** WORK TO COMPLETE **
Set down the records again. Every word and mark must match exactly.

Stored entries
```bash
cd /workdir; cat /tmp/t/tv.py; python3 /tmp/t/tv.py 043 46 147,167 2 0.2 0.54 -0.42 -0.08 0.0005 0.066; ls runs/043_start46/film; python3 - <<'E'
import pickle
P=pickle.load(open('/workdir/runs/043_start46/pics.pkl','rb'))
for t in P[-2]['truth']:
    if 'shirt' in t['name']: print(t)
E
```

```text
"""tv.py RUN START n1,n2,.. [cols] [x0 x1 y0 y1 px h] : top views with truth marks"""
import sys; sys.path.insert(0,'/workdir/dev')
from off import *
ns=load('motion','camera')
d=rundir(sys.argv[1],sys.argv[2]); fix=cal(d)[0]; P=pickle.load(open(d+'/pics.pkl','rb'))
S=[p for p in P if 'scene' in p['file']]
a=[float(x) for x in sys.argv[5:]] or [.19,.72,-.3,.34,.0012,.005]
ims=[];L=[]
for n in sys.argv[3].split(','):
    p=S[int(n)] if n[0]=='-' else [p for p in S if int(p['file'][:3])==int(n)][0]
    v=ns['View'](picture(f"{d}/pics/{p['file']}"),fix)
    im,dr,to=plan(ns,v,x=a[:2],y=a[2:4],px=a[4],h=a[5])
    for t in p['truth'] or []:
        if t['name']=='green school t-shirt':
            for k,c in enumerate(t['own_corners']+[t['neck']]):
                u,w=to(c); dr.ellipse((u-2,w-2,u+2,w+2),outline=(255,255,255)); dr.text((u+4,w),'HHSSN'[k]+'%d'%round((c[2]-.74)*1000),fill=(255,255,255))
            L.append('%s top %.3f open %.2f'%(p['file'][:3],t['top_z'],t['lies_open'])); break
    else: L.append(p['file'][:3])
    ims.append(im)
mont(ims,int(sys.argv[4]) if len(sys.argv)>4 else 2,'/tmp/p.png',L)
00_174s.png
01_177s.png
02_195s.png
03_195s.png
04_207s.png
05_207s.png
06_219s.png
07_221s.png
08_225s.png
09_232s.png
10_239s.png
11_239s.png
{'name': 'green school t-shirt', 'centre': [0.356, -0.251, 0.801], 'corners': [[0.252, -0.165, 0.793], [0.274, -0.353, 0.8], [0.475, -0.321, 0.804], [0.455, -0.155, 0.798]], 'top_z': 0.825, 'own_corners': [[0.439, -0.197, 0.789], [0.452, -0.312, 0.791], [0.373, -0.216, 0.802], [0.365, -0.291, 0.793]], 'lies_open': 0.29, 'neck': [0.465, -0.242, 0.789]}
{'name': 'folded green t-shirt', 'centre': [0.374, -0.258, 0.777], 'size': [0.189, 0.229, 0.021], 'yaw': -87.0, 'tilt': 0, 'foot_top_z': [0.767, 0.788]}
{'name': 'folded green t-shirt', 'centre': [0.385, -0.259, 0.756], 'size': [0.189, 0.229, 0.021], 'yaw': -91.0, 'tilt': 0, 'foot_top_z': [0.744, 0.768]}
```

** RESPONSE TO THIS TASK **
```bash
cd /workdir; cat /tmp/t/tv.py; python3 /tmp/t/tv.py 043 46 147,167 2 0.2 0.54 -0.42 -0.08 0.0005 0.066; ls runs/043_start46/film; python3 - <<'E'
import pickle
P=pickle.load(open('/workdir/runs/043_start46/pics.pkl','rb'))
for t in P[-2]['truth']:
    if 'shirt' in t['name']: print(t)
E
```

```text
"""tv.py RUN START n1,n2,.. [cols] [x0 x1 y0 y1 px h] : top views with truth marks"""
import sys; sys.path.insert(0,'/workdir/dev')
from off import *
ns=load('motion','camera')
d=rundir(sys.argv[1],sys.argv[2]); fix=cal(d)[0]; P=pickle.load(open(d+'/pics.pkl','rb'))
S=[p for p in P if 'scene' in p['file']]
a=[float(x) for x in sys.argv[5:]] or [.19,.72,-.3,.34,.0012,.005]
ims=[];L=[]
for n in sys.argv[3].split(','):
    p=S[int(n)] if n[0]=='-' else [p for p in S if int(p['file'][:3])==int(n)][0]
    v=ns['View'](picture(f"{d}/pics/{p['file']}"),fix)
    im,dr,to=plan(ns,v,x=a[:2],y=a[2:4],px=a[4],h=a[5])
    for t in p['truth'] or []:
        if t['name']=='green school t-shirt':
            for k,c in enumerate(t['own_corners']+[t['neck']]):
                u,w=to(c); dr.ellipse((u-2,w-2,u+2,w+2),outline=(255,255,255)); dr.text((u+4,w),'HHSSN'[k]+'%d'%round((c[2]-.74)*1000),fill=(255,255,255))
            L.append('%s top %.3f open %.2f'%(p['file'][:3],t['top_z'],t['lies_open'])); break
    else: L.append(p['file'][:3])
    ims.append(im)
mont(ims,int(sys.argv[4]) if len(sys.argv)>4 else 2,'/tmp/p.png',L)
00_174s.png
01_177s.png
02_195s.png
03_195s.png
04_207s.png
05_207s.png
06_219s.png
07_221s.png
08_225s.png
09_232s.png
10_239s.png
11_239s.png
{'name': 'green school t-shirt', 'centre': [0.356, -0.251, 0.801], 'corners': [[0.252, -0.165, 0.793], [0.274, -0.353, 0.8], [0.475, -0.321, 0.804], [0.455, -0.155, 0.798]], 'top_z': 0.825, 'own_corners': [[0.439, -0.197, 0.789], [0.452, -0.312, 0.791], [0.373, -0.216, 0.802], [0.365, -0.291, 0.793]], 'lies_open': 0.29, 'neck': [0.465, -0.242, 0.789]}
{'name': 'folded green t-shirt', 'centre': [0.374, -0.258, 0.777], 'size': [0.189, 0.229, 0.021], 'yaw': -87.0, 'tilt': 0, 'foot_top_z': [0.767, 0.788]}
{'name': 'folded green t-shirt', 'centre': [0.385, -0.259, 0.756], 'size': [0.189, 0.229, 0.021], 'yaw': -91.0, 'tilt': 0, 'foot_top_z': [0.744, 0.768]}
```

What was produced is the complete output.